Terkait dengan pengalihan urusan konkuren dari kabupaten kota dan provinsi ke pusat, kita
telah memperhitungkan beban angsurannya, kira-kira ada sekitar 3 triliun, dari 3 triliun tadi ada
yang sudah ditampung dalam APBN oleh masing-masing kementrian lembaga tetapi ada
sebagian yang belum diperhitungkan dari dalam anggaran belanja masing-masing kementrian
lembaga kemudian kementrian dalam negeri, menteri dalam negeri telah juga menyampaikan
Permendagri tentang pedoman penyusunan APBD yang di dalamnya mengatur bahwa terhadap
pengalihan urusan konkuren dari kabupaten kota ke pusat, 6 bulan pertama yaitu sejak mulai
Januari sampai juni itu menjadi beban APBD masing-masing daerah, nanti pada saat APBN-P,
sisanya yang satu setengah triliun tadi akan diperhitungkan dalam APBN Perubahan, yaitu sesuai
dengan prinsip money follows function and money follows program, maka setiap pegalihan
urusan juga harus diikuti dengan pengalihan dokumen, pengalihan sumber daya, SDM dan
pengalihan dana. Karena fungsinya berpindah dari daerah ke pusat maka anggarannya juga
beralih dari daerah ke pusat. Kita akan memperhitungkan dari satu setengah triliun sisanya, 50%
akan berpindah ke pusat yaitu 750 dan kemudian implikasinya DAU yang ke daerah juga akan
disesuaikan separuhnya 750 milyar itu menjadi pengurang bagi DAU di APBN-P nanti itu yang
terkait dengan DAU, pengalihan beban, pengalihan yang terkait dengan DAU juga adalah
amanat dari Undang-undang APBN bahwa 25% dari total DAU dan DPH harus dialokasikan
untuk pembangungan infrastruktur yang terkait langsung dengan pelayanan publik,
pengentasan kemiskinan, penciptaan lapangan kerja dan mengurangi kesenjangan. Itu yang
terkait dengan DAU, mulai 2017. Yang kedua terkait dengan dana bagi hasil, saya tidak ingin
mengulang mengenai formula, kalau formulanya, tentu bapak dan ibu sudah paham untuk
masing-masing jenis untuk apa, nanti bisa dibaca dipaparan, nanti kita akan share ke bapak dan
ibu. DBH, tujuan utamanya mengatasi ketimpangan fiskal antara pusat dan daerah, sehingga
alokasinya untuk masing-masing daerah itu berdasarkan pada prinsip. Satu prinsip by Origin,
artinya daerah penghasil akan memperoleh alokasi yang lebih besar ketimbang daerah-daerah
lain di provinsi yang bersangkutan yang juga akan mendapat alokasi sesuai dengan prinsip
pemerataan. Yang kedua, penyaluran DAU berbasis pada realisasi, artinya kalau realisasinya
lebih tinggi, daerah akan menerima penyaluran DBH yang lebih tinggi. Sebaliknya kalau di dalam
perkembangannya terdapat penurunan, realisasi DBH akan dilakukan penyesuaian.
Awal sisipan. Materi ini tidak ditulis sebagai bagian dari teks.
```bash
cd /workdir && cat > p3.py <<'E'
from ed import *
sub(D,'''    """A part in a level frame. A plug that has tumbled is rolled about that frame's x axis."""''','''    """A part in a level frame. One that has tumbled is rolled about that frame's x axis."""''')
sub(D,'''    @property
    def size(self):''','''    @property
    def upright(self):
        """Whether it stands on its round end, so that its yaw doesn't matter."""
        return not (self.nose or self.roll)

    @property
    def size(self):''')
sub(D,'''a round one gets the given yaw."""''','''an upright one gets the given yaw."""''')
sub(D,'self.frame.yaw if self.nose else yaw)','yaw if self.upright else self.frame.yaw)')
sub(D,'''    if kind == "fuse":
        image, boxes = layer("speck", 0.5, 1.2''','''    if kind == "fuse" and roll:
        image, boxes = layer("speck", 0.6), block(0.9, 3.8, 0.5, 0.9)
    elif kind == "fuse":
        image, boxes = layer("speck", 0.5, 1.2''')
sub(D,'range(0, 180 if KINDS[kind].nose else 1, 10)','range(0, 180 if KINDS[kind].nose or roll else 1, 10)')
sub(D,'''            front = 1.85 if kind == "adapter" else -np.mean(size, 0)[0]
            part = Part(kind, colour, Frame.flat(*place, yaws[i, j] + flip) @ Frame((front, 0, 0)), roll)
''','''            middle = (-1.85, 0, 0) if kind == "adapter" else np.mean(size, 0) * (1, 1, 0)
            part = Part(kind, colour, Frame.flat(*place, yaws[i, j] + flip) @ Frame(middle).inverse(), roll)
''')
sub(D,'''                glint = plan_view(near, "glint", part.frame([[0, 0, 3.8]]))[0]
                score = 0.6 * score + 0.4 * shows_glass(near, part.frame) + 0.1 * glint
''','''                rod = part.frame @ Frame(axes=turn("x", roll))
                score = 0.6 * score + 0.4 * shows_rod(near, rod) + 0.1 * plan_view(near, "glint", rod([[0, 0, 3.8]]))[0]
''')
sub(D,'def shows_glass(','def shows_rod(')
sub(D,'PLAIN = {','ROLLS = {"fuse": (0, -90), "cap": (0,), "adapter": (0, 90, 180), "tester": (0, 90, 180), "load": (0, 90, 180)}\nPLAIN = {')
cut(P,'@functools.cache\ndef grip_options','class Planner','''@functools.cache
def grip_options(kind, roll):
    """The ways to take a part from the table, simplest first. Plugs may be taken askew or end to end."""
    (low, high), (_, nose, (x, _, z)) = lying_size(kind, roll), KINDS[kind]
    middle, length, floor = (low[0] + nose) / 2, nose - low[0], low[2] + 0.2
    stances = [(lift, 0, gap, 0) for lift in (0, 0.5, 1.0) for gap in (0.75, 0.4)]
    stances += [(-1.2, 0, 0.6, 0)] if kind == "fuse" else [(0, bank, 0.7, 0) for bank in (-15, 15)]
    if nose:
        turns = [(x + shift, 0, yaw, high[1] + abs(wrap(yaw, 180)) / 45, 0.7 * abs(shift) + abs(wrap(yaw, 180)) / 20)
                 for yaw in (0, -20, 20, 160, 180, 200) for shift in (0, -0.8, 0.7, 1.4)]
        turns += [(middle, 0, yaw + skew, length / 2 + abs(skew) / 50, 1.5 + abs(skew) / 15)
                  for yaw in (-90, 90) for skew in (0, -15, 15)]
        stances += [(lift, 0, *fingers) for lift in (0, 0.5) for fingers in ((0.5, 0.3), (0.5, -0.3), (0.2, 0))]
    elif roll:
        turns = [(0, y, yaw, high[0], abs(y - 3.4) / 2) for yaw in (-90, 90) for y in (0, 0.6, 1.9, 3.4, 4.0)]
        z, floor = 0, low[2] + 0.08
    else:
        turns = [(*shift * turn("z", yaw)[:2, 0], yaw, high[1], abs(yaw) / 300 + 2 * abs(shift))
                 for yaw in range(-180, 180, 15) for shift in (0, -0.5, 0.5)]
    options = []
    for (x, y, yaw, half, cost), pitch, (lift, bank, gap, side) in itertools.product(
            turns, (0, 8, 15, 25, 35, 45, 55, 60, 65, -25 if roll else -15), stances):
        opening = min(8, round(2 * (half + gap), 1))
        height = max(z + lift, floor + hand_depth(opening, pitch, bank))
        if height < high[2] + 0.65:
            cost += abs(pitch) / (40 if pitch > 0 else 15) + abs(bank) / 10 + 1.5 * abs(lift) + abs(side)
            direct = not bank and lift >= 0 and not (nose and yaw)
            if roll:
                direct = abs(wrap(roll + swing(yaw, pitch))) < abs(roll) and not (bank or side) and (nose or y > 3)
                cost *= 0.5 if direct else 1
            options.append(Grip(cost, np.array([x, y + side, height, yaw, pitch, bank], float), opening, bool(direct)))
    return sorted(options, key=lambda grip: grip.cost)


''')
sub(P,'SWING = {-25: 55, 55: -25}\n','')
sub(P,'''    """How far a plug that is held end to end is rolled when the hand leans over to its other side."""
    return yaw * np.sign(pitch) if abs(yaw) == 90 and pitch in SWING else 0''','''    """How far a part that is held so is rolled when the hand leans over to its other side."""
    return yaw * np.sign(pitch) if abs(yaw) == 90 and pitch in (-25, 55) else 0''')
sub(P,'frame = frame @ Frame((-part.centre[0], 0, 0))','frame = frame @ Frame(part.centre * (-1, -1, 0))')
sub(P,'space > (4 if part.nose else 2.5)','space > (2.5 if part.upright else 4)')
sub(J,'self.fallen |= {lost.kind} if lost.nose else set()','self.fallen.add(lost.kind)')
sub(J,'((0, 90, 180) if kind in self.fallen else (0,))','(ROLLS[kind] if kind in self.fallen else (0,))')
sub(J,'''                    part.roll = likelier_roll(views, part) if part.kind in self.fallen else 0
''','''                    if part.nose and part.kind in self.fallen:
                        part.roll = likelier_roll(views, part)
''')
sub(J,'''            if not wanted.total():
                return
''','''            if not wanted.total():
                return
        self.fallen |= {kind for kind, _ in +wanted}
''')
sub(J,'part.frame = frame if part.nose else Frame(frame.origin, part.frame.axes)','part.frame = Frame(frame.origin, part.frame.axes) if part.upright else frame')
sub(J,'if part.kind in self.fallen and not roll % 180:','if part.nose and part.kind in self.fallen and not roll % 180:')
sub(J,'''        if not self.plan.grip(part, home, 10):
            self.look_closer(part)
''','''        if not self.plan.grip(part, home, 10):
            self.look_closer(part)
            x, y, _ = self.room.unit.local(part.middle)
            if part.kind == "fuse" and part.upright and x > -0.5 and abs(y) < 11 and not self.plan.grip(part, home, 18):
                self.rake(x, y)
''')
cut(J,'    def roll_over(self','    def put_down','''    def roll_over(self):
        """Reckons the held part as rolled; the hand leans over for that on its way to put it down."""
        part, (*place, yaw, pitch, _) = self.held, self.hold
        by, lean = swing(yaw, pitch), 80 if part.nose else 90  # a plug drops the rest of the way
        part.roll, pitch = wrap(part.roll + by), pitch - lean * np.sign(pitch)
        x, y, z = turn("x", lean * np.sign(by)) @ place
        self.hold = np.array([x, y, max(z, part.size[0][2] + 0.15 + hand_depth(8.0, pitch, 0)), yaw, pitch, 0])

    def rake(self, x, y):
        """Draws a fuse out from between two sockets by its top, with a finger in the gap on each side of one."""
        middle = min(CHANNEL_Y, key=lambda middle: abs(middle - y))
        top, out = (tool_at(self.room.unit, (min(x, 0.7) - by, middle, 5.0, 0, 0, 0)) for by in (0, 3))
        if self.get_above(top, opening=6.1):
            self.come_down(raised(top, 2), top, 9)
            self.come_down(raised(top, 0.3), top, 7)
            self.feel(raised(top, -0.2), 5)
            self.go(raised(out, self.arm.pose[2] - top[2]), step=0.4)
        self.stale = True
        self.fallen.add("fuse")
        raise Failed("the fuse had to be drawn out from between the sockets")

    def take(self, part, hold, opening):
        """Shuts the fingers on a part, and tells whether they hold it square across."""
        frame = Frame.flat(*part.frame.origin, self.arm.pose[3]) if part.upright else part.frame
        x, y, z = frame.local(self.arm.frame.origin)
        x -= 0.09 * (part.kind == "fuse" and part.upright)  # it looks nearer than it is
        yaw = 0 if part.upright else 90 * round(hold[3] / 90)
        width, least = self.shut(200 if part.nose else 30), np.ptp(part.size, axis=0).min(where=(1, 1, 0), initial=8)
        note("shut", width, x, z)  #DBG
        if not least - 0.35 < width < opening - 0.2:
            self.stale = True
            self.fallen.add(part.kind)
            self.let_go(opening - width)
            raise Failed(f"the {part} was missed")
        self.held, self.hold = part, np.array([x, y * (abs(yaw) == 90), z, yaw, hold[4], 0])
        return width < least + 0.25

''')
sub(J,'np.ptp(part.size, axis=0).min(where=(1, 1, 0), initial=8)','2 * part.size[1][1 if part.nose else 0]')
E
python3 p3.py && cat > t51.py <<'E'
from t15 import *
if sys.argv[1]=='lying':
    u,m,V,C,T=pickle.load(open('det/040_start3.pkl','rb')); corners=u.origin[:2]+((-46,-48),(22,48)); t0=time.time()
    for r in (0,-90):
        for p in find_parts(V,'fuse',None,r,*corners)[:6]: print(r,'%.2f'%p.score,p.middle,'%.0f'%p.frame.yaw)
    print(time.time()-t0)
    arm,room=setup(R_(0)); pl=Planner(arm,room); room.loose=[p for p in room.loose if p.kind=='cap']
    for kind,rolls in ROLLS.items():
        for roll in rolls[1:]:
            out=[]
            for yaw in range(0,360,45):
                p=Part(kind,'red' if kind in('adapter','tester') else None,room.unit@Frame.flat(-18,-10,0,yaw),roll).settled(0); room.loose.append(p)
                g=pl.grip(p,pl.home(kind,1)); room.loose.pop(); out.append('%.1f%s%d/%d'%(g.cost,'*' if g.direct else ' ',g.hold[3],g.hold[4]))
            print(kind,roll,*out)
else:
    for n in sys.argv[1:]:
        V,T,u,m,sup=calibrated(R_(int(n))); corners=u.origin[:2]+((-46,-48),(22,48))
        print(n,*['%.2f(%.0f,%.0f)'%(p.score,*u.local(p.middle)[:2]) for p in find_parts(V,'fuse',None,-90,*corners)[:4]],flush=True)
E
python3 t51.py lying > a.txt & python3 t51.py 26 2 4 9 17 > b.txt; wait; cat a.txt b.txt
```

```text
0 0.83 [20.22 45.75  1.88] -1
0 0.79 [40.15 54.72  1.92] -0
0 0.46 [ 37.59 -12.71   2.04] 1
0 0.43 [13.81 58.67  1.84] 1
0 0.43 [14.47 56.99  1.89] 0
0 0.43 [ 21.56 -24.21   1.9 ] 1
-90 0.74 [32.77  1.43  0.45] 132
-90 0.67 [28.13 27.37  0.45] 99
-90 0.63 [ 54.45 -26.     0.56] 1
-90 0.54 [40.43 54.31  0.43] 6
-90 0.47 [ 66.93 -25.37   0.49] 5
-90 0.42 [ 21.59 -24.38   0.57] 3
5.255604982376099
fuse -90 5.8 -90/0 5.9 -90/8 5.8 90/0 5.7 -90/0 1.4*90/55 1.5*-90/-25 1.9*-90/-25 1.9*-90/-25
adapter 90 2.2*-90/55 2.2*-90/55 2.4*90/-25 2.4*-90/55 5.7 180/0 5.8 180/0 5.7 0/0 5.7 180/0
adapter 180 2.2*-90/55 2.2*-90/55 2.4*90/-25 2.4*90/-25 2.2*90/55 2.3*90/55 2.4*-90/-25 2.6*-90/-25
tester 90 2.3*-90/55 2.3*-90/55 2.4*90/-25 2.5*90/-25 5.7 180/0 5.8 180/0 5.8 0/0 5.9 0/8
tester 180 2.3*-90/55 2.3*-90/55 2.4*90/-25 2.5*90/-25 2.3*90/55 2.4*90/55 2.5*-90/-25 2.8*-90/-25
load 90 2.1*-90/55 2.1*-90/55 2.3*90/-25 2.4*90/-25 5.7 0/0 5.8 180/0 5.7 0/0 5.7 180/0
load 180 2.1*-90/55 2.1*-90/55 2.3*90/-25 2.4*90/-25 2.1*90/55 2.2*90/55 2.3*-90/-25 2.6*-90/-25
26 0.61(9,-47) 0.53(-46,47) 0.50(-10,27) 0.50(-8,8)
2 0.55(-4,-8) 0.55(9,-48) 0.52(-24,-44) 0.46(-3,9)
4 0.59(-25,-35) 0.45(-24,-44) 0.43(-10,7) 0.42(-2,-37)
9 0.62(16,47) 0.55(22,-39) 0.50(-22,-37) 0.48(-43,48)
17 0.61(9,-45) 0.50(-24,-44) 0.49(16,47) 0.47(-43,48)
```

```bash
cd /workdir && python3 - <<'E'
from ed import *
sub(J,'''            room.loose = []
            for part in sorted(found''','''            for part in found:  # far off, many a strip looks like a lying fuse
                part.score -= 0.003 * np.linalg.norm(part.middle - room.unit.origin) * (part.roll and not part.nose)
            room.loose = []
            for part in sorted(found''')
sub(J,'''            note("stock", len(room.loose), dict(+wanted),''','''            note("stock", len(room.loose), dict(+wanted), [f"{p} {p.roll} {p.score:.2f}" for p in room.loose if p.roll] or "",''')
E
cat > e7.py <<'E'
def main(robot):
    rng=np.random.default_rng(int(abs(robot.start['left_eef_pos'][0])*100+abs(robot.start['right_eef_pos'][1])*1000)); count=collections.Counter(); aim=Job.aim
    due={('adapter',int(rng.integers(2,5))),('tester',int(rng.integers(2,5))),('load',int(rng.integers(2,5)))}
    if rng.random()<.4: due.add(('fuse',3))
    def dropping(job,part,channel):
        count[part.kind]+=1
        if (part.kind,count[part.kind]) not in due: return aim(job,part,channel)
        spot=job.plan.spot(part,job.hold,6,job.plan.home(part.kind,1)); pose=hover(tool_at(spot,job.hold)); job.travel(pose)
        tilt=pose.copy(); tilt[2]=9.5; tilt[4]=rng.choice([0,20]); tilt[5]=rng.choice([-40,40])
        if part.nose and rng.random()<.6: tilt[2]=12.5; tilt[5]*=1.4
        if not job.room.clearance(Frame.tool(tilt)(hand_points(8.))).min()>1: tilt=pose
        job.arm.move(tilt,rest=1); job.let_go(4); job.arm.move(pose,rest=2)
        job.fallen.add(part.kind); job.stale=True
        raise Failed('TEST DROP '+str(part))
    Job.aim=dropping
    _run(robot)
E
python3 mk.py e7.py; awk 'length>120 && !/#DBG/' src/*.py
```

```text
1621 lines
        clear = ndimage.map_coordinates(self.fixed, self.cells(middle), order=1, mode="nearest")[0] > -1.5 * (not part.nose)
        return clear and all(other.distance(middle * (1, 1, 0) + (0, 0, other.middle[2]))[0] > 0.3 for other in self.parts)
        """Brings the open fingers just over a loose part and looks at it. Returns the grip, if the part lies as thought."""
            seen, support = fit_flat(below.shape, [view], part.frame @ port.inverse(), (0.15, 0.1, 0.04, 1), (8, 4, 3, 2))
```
Pada
akhirnya dilakukan verifikasi dan audit oleh BPK. Selisih antara yang telah disalurkan dengan
hasil verifikasi akan diperhitungkan pada APBN tahun berikutnya, sebagai kurang bayar atau
sebagai lebih bayar kalau ternyata penyalurannya lebih besar dari hasil verifikasi akan
diperhitungkan pada alokasi pada APBN-P tahun 2017. Saya menerima beberapa surat dari
kepala-kepala Daerah agar lebih bayarnya tidak langsung dipotong dari DBH tahu 2017 tapi
dicicil, ya kita akan lihat nanti ya, kalau terlalu besar saya juga tidak ingin agar daerah itu
menjadi beban. Demikian juga kalau terjad kurang bayar, artinya dana DBH yang disalurkan itu
lebih kecil dari hasil verifikasi oleh BPK nanti kita akan tampung pada APBN-P 2017 atau tahun-
tahun berikutnya 2018 sebesar nilai kurang bayar tadi. Selain dari mekanisme lebih dan kurang
bayar tadi, 25% dari DBH juga harus digunakan.